The top camera is mounted above the soccer field of the Drone lab and provides a nearly full view of the soccer field. In the Firefly project it is used for localization of drones and ground robots using LED markers on these devices. We have developed software to capture images from the camera, process them and to track moving targets equipped with markers. Compared to the Ultra-wideband and ultrasound technologies a high refresh rate of around 17 FPS is possible, but the detection is less precise and quite unreliable due to reflections and LEDs blocked by the net spanning the soccer field. Further development of the detection algorithm may remedy these deficiencies to some extent.

Contents

Hardware

The camera is manufactured by Allied Vision (exact model unknown) and can capture images and live video at 20-30 FPS in Full HD resolution (1920x1080). It is an industrial camera and can be connected to a laptop using the Ethernet cable labeled "Laptop" (ethernet connected cameras are typically referred to as GigE cameras, named after the interface). Allied vision provides the Vimba Software Development Kit (SDK) to interface with the camera in software, you will need to install this before you can use the tracking application.

Software

Class diagram for the tracker application

The topcam-tracker application uses the Vimba SDK to capture live images from the camera, processes these to find the locations of drones and then sends these over UDP for other services to work with the location data.

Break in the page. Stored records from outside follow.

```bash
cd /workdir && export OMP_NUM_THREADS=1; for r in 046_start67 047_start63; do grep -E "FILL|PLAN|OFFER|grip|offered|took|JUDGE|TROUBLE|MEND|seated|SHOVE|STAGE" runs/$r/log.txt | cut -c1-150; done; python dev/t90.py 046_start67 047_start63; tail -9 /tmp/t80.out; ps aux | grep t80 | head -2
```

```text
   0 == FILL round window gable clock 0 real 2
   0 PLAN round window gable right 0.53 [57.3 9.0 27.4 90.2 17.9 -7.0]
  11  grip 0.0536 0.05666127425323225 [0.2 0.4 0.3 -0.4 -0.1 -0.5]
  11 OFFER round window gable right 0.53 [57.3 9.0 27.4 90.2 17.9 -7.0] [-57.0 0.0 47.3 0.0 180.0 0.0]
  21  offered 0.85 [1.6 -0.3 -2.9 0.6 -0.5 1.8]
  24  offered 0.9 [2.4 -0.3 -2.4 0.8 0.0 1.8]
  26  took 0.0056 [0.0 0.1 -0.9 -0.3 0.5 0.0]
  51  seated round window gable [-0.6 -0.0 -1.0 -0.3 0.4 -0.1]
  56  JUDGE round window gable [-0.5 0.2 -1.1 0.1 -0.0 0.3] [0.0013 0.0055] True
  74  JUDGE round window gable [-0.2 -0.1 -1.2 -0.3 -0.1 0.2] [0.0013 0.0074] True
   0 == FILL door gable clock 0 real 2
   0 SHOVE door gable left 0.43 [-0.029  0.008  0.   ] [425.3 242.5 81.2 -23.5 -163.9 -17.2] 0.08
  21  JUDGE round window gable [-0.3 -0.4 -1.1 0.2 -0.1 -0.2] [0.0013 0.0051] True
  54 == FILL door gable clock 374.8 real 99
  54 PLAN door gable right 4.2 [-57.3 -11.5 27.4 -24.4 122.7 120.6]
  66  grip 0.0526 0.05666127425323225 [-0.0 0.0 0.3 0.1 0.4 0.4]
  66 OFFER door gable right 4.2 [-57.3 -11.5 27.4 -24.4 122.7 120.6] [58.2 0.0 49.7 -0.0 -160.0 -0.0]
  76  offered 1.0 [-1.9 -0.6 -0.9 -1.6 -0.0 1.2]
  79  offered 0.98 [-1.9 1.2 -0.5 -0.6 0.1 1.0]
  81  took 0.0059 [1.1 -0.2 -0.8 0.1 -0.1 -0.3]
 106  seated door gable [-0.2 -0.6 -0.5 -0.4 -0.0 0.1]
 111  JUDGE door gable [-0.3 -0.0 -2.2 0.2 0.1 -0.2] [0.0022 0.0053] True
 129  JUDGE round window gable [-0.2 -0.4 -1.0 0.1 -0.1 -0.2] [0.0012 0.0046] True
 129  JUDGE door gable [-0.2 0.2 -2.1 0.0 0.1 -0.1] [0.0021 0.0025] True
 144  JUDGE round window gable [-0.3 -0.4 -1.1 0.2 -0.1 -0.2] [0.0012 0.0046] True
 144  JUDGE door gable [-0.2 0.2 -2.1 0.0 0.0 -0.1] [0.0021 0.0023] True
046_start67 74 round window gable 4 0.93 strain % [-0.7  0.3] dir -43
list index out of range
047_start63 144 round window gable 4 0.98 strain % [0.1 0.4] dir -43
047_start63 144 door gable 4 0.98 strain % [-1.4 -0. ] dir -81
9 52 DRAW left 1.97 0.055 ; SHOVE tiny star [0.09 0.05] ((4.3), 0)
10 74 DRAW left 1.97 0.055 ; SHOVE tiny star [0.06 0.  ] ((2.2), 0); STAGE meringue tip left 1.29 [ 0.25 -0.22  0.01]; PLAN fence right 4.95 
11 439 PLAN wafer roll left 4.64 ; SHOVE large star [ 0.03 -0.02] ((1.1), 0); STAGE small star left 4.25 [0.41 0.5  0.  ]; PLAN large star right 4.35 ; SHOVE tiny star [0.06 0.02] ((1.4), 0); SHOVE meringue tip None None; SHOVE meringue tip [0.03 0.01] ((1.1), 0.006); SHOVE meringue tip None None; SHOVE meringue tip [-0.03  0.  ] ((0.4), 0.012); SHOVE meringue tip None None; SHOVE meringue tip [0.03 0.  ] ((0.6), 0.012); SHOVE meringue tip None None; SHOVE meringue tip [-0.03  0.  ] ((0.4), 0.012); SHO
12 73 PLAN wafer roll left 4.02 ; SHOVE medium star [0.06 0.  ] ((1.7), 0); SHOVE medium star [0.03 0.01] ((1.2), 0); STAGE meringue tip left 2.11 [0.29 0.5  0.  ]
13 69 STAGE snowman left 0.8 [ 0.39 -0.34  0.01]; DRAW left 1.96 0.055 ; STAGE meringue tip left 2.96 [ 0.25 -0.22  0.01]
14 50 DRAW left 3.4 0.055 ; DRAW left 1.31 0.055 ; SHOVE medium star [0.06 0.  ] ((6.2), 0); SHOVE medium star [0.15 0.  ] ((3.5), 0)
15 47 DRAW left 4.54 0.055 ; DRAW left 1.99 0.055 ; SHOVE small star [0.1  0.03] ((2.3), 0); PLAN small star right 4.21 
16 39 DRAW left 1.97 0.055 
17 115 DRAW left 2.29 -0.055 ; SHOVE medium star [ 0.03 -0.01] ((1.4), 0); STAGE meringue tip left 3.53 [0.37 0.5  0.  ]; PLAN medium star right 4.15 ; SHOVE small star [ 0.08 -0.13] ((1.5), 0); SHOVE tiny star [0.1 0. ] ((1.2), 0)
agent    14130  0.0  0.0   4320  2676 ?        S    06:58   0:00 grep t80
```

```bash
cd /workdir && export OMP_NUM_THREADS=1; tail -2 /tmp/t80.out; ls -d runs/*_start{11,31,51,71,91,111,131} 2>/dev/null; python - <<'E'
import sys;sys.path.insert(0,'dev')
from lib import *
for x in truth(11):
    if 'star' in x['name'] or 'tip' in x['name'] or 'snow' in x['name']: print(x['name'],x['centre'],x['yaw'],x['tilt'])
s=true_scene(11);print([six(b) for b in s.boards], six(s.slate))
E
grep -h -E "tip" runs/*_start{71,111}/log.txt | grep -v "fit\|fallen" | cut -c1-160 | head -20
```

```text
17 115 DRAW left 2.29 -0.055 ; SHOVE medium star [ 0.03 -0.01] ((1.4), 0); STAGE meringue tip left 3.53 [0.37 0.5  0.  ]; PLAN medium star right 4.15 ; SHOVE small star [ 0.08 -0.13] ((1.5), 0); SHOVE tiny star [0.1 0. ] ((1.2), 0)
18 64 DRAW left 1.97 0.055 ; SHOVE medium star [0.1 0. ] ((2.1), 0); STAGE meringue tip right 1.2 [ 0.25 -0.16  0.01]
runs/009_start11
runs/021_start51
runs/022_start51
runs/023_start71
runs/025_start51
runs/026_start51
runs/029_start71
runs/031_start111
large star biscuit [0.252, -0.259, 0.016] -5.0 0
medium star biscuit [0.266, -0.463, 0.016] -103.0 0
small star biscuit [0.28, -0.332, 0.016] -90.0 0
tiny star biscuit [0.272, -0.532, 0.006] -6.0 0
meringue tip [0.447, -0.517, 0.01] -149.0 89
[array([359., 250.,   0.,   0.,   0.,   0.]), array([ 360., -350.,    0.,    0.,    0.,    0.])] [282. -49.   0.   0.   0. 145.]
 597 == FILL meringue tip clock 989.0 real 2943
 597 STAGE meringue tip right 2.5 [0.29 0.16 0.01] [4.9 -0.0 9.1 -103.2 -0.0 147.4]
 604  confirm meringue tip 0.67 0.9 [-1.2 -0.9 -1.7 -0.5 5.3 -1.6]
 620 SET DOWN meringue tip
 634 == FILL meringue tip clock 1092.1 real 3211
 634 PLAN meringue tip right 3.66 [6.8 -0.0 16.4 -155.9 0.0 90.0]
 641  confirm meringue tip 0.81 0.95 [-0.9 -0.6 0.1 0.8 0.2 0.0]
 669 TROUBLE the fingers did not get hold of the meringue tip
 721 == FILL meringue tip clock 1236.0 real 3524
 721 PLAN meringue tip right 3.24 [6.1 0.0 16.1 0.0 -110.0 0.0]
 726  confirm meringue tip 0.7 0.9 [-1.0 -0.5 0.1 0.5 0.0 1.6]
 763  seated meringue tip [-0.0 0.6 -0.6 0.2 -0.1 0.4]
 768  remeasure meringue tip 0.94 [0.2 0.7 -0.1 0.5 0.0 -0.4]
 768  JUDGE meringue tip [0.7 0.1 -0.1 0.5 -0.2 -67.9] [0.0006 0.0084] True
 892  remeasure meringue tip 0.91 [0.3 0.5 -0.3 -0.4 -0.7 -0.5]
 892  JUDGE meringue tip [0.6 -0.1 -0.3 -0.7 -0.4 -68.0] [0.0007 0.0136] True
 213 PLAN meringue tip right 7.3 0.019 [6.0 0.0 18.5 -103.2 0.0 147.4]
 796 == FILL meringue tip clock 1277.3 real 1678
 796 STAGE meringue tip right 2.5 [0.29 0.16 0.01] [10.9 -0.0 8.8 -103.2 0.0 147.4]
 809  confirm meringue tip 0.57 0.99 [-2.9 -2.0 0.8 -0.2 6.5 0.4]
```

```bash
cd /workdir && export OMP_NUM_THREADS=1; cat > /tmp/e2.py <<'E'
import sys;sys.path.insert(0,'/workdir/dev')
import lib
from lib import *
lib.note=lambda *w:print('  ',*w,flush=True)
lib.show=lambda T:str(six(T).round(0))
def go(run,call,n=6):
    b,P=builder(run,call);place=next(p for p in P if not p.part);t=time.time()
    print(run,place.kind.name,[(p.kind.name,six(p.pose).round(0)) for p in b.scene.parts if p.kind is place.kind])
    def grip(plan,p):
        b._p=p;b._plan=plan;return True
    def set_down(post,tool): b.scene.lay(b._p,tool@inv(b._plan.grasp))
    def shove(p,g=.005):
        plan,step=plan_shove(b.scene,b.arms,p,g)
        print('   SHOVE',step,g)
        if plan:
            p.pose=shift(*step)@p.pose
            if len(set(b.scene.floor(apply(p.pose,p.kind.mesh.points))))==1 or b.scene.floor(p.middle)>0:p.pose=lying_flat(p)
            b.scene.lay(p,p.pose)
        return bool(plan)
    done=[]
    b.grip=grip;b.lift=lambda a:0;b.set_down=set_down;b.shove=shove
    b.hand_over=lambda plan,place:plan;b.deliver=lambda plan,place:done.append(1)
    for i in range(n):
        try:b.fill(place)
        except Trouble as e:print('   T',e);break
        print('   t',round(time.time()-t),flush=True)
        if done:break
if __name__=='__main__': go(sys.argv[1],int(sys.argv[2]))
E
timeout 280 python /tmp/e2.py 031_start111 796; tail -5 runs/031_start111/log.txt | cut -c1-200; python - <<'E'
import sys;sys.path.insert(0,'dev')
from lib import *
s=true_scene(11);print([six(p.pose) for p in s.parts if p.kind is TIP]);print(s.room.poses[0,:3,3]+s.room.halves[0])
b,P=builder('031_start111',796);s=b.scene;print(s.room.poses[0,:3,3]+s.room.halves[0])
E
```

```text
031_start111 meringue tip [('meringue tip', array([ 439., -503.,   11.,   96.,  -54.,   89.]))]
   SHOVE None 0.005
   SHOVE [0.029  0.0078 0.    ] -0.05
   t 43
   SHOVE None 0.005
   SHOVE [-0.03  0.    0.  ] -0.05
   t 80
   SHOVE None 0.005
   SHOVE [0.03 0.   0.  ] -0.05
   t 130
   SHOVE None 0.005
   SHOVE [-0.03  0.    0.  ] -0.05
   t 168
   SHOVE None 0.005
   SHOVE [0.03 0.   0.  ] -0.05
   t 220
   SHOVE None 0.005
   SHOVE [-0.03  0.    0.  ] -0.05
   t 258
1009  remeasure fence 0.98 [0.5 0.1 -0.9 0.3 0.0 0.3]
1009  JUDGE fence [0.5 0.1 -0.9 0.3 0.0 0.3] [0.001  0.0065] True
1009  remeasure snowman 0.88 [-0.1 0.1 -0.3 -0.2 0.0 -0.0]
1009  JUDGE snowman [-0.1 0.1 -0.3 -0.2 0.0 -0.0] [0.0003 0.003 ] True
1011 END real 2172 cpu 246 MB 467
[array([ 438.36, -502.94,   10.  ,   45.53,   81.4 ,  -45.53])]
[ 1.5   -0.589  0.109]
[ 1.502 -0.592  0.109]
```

The source code for the topcam tracker is available on GitHub.

Architecture

The application is structured as follows:

  • Main: the main function is the entrypoint of the program. It parses command line arguments, then instructs the ApiController to open the camera and start the processing.
  • ApiController: provides an interface to the VimbaSystem API. It provides the StartContinuousAcquisition function that instantiates the FrameObserver, opens the camera and registers the FrameObserver to receive a callback when new frames arrive.
  • FrameObserver: processes new frames as they arrive. It reads the frame buffer provided by the Vimba API into an OpenCV matrix, uses the DroneDetector to locate drones and then sends this data over UDP using the UDPClient.
  • DroneDetector: detects individual LEDs in the input image by looking for bright spots, then clusters these into groups and returns a list of DroneStates (position and rotation) derived from the positions of the LEDs in each cluster. The previous states as stored to correlate new drone locations with old ones and transfer the drone ID of the old state to the new one (using a nearest neighbour approach).
  • DroneState: structure to describe the state of a drone. It contains a unique ID to identify each drone, the position (x and y coordinates) of the drone, and the rotation in the xy plane.

Data protocol

The drone states are sent over UDP to a host and port configurable at runtime using command line arguments. Each drone state is sent in a separate UDP packet, the structure of such a packet is the following:

Attribute id x y psi
Data type uint32_t double double double
Size (bytes) 4 8 8 8
Unit n/a meters meters radians

Note that the origin (x, y) = (0, 0) is exactly under the top camera on the soccer field.

Continuous testing

Continuous testing is enabled on the GitHub repository. When a new pull request is created, the code is automatically compiled in a clean environment and tests are performed to verify that the DroneDetector is able to properly locate the drones in a set of test images. It also verifies that the UDPClient sends messages to the proper host and port and adheres to the data protocol described above.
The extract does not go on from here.